Inflação da Argentina desacelera para 1,9% em junho e atinge menor nível em dez meses
A inflação na Argentina voltou a desacelerar em junho de 2026 e registrou alta de 1,9%, segundo dados divulgados pelo Instituto Nacional de Estatística e Censos (Indec). O resultado representa a menor variação mensal dos preços em dez meses e ficou abaixo dos 2,1% registrados em maio, reforçando a tendência de desaceleração observada ao longo do primeiro semestre.
Com o desempenho de junho, a inflação acumulada no primeiro semestre alcançou 16,8%, enquanto a taxa acumulada em doze meses ficou em 33,5%. Embora o índice anual tenha permanecido elevado, os dados indicam uma redução significativa em comparação aos níveis registrados durante o período de maior pressão inflacionária enfrentado pelo país nos últimos anos.
Entre os grupos que mais contribuíram para a alta dos preços no mês estão Recreação e Cultura, com avanço de 4,2%, impulsionado pelo aumento dos pacotes turísticos. Também apresentaram elevação os setores de Habitação, água, eletricidade, gás e outros combustíveis, que subiram 3,3%, além de Saúde, com alta de 2,9%, refletindo reajustes em medicamentos e planos de saúde.
Por outro lado, os menores reajustes foram observados nos segmentos de Comunicação, que avançou 0,9%, e Vestuário e Calçados, com variação de apenas 0,4% no período. Segundo o Indec, esses resultados contribuíram para conter a inflação geral do mês.

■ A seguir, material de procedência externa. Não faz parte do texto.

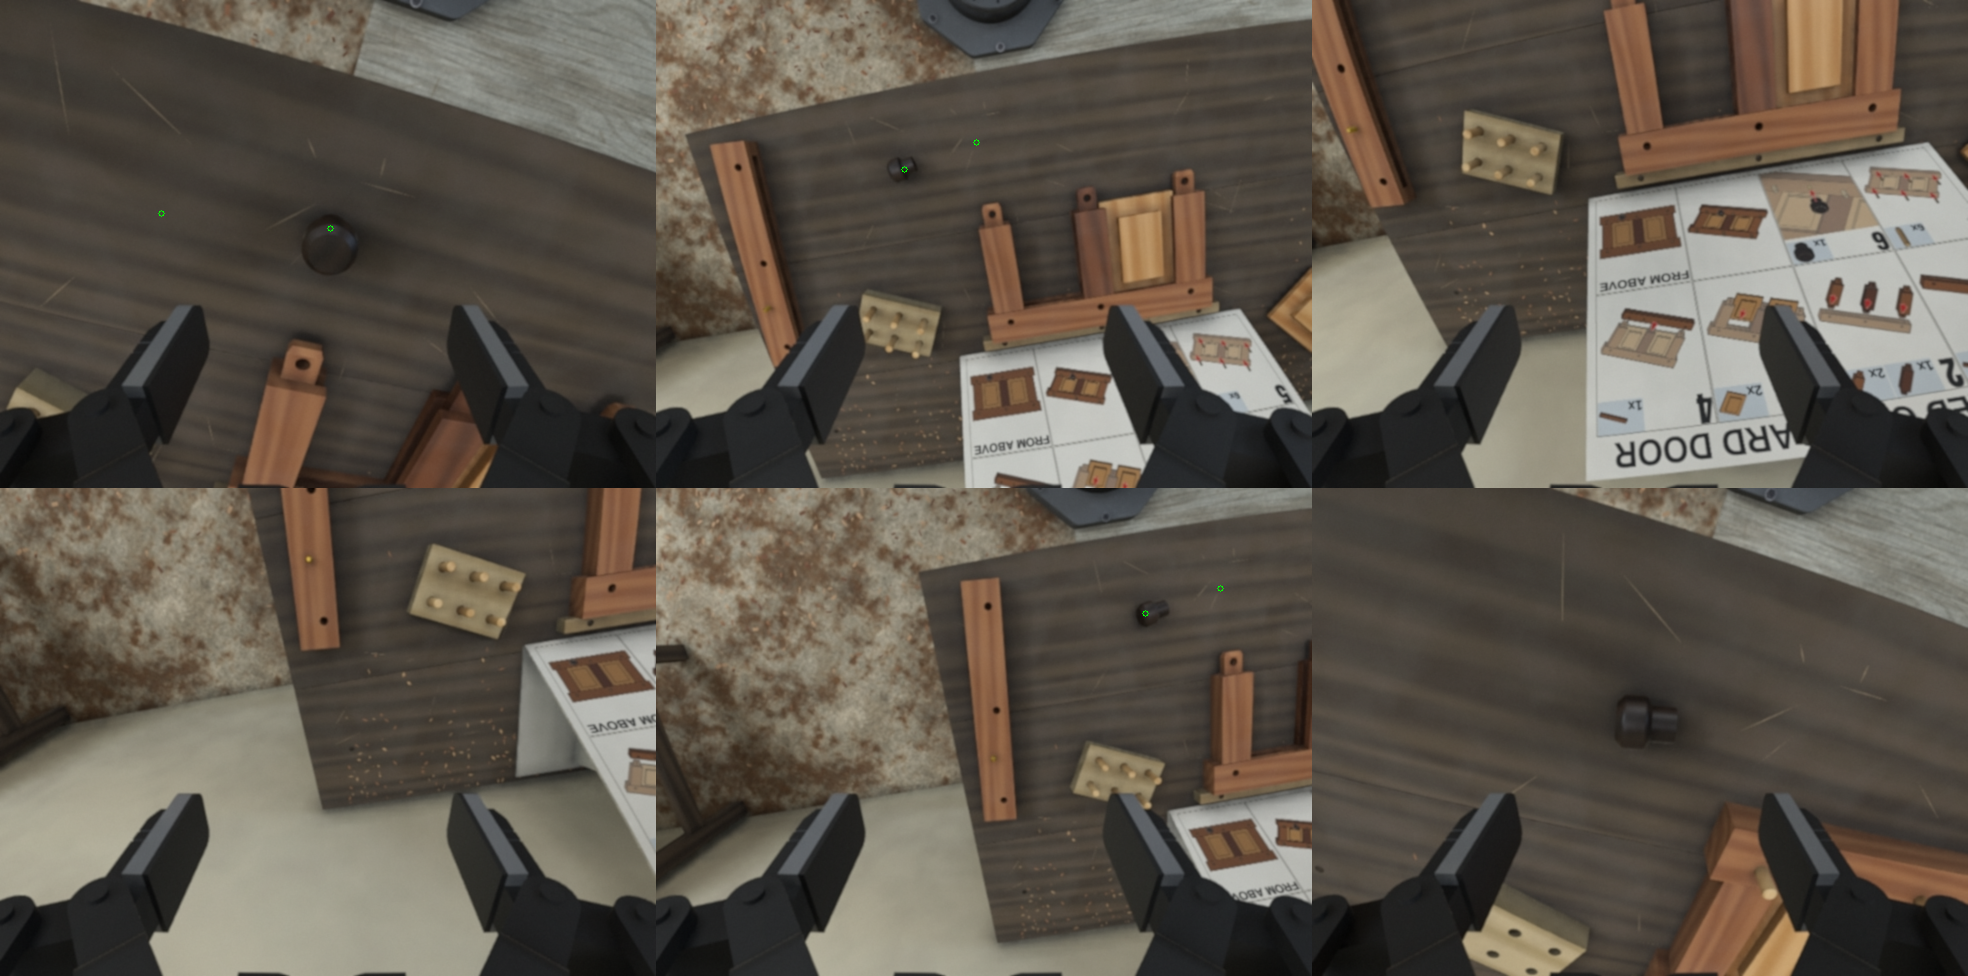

Os números reforçam a trajetória de desaceleração da inflação desde o início do governo do presidente Javier Milei, que adotou uma política de forte ajuste fiscal e reformas econômicas. Apesar da melhora dos indicadores, analistas destacam que a economia argentina ainda enfrenta desafios importantes, incluindo a recuperação da atividade econômica, do poder de compra da população e da estabilidade cambial nos próximos meses.